Menariknya, rapat-rapat tersebut juga dihadiri langsung oleh Menteri Nadiem Makarim dan bahkan salah satunya dipimpin langsung oleh mantan Mendikbudristek itu. Dalam rapat tersebut, Nadiem disebut memberi arahan agar proyek TIK 2020–2022 menggunakan sistem operasi milik Google, sebelum prosedur pengadaan resmi dilakukan.
“Memang dari keterangan saksi, termasuk empat tersangka, pernah ada Zoom Meeting yang dipimpin langsung oleh Nadiem Makarim, padahal pengadaan saat itu belum dilakukan,” ungkap Qohar.

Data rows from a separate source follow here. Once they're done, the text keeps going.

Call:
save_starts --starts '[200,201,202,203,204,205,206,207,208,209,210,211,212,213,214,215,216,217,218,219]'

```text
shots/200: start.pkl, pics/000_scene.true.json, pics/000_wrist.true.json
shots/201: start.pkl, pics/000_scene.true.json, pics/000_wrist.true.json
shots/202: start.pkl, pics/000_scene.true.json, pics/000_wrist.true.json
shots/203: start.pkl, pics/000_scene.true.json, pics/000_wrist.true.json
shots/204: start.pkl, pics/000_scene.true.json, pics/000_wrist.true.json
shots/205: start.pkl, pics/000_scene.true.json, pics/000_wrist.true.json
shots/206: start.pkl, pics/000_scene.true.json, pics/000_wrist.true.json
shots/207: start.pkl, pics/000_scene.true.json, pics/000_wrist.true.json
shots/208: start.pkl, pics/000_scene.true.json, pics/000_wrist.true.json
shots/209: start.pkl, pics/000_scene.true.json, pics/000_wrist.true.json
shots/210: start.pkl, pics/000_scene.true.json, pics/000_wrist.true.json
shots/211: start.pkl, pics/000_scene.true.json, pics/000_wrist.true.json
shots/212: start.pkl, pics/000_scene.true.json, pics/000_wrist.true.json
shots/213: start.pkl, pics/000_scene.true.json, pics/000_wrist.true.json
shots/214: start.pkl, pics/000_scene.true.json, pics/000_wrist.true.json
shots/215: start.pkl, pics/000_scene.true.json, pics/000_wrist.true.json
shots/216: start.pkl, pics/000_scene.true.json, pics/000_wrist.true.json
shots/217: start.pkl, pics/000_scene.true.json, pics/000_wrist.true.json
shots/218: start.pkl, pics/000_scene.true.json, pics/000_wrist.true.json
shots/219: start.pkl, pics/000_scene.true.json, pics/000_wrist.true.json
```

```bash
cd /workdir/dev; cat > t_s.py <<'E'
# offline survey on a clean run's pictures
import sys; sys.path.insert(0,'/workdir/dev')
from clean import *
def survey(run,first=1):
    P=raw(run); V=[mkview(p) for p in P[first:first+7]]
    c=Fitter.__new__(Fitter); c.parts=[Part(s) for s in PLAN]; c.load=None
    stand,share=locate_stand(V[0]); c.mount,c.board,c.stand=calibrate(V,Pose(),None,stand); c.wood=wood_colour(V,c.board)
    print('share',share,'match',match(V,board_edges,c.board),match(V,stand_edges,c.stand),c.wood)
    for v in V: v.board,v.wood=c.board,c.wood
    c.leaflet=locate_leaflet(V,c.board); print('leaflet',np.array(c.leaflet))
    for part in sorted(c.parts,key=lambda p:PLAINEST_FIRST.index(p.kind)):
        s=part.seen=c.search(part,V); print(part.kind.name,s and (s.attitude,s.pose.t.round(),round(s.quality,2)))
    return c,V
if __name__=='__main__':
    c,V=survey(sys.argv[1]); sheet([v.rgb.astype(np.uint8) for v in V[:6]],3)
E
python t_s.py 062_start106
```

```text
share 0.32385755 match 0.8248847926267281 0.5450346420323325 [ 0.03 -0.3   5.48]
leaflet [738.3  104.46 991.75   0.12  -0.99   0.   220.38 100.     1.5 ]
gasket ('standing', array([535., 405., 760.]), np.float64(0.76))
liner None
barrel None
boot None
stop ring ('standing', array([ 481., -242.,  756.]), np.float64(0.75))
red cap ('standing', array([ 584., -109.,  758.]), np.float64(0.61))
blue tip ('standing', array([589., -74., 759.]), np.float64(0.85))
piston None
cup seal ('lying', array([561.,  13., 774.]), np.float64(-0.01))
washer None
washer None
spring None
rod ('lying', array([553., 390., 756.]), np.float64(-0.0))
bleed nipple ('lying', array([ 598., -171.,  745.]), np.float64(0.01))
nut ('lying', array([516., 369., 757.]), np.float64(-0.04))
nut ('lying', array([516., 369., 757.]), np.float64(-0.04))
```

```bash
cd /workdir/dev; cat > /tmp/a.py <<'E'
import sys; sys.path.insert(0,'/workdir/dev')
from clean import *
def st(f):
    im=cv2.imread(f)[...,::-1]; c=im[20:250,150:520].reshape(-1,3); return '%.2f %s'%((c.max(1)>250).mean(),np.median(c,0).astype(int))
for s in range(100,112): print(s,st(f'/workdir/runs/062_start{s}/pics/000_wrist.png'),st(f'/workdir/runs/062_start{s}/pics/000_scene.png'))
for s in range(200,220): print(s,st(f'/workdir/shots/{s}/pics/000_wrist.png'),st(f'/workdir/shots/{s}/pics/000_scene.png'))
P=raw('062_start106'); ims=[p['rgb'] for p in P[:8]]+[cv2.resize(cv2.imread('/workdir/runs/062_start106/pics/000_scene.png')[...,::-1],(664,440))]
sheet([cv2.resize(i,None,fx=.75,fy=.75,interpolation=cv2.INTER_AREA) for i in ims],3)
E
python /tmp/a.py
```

Kejagung kini juga menelusuri kemungkinan motif ekonomi dan konflik kepentingan dalam proyek ini, mengingat Google disebut sebagai penyedia utama dalam program digitalisasi. Salah satu yang didalami adalah kemungkinan hubungan antara investasi Google di Gojek — perusahaan yang pernah didirikan oleh Nadiem — dengan proyek tersebut.
“Kami masih mendalami bukti dokumen, keterangan ahli, dan petunjuk lain untuk mengungkap potensi konflik kepentingan dan dugaan pelanggaran dalam pengadaan ini,” tambah Qohar.
Sementara itu, dua pejabat Kemendikbudristek, Sri Wahyuningsih (SW) dan Mulyatsyah (MUL), disebut sebagai pelaksana teknis kebijakan pengadaan laptop Chromebook. Keduanya diketahui ikut dalam rapat virtual bersama Menteri dan stafsus.
Usai menjalani pemeriksaan kedua di Kejagung, Nadiem Makarim hanya memberikan pernyataan singkat kepada media.
“Terima kasih kepada pihak kejaksaan karena memberikan saya kesempatan untuk memberikan penerangan terhadap kasus ini. Terima kasih juga kepada teman-teman media, izinkan saya kembali ke keluarga saya,” ujar Nadiem.
Kejagung menegaskan bahwa penyelidikan akan terus bergulir hingga semua pihak yang diduga terlibat dapat dimintai pertanggungjawaban sesuai hukum. (Jodi)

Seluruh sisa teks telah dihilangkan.